The large gap between median task duration (8 s) and the 75th-percentile (4+ min) within a single stage following a shuffle is the classic signature of data skew. A small number of shuffle partitions receive a far larger share of the data due to non-uniform key distribution, making those tasks take much longer than the rest. Option A is incorrect because driver memory issues manifest as driver OOM errors or slow job submission, not long individual task durations. Option C (too many cores per executor) would cause uniformly slower tasks across the board, not a bimodal distribution. Option D (shuffle service unavailable) would typically cause task failures or retries, not a skewed duration distribution.

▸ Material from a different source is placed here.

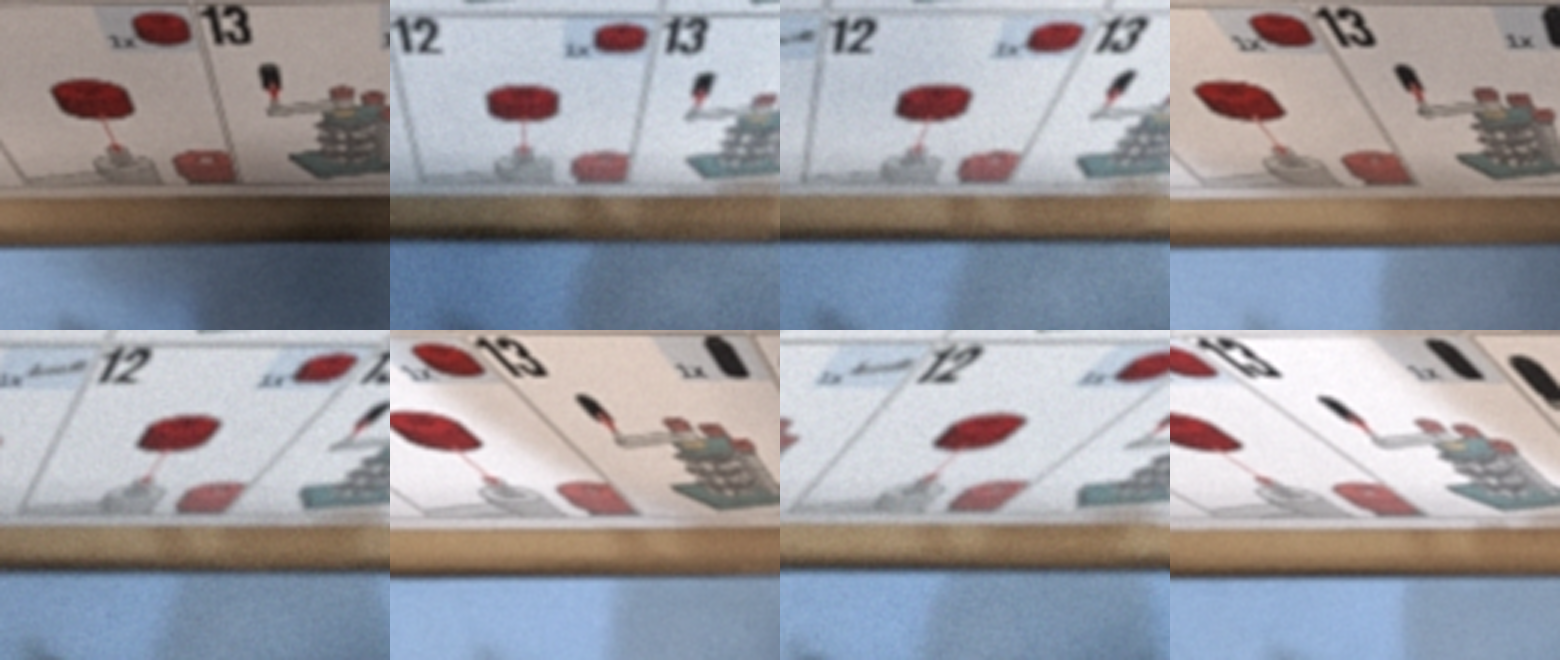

5. A data engineering team runs 50 Delta Live Tables pipelines across multiple business units. The finance team needs a weekly report showing the DBU consumption broken down by individual pipeline. Which approach is MOST appropriate for obtaining this data?

  • A. Query the Databricks Billing API (or the system.billing.usage table if available) filtering on usage_metadata.dlt_pipeline_id to aggregate DBUs per pipeline per week.✓ Correct
  • B. Sum the number of cluster events in each pipeline's cluster event log and multiply by a fixed DBU rate to estimate consumption.
  • C. Use the DLT event log and sum the processing_time field across all flow_progress events to derive a proxy for DBU usage.
  • D. Navigate to the Databricks Workflows UI for each pipeline and manually read the cluster runtime from each run's summary page.
Explanation

The system.billing.usage table (or the Databricks Billing API) contains per-workload DBU consumption records with metadata including pipeline identifiers (usage_metadata.dlt_pipeline_id), making it the correct and scalable source for pipeline-level cost attribution (option A). Option B is incorrect because cluster events are lifecycle records (e.g., STARTED, RESIZED) and not time-series utilization metrics; multiplying event counts by a DBU rate is not a valid computation. Option C is incorrect because the DLT event log's processing_time tracks execution duration of individual flow runs, not DBU consumption — the conversion would require cluster size and type information not present in the event log. Option D is operationally impractical for 50 pipelines and produces only rough wall-clock time, not DBU figures.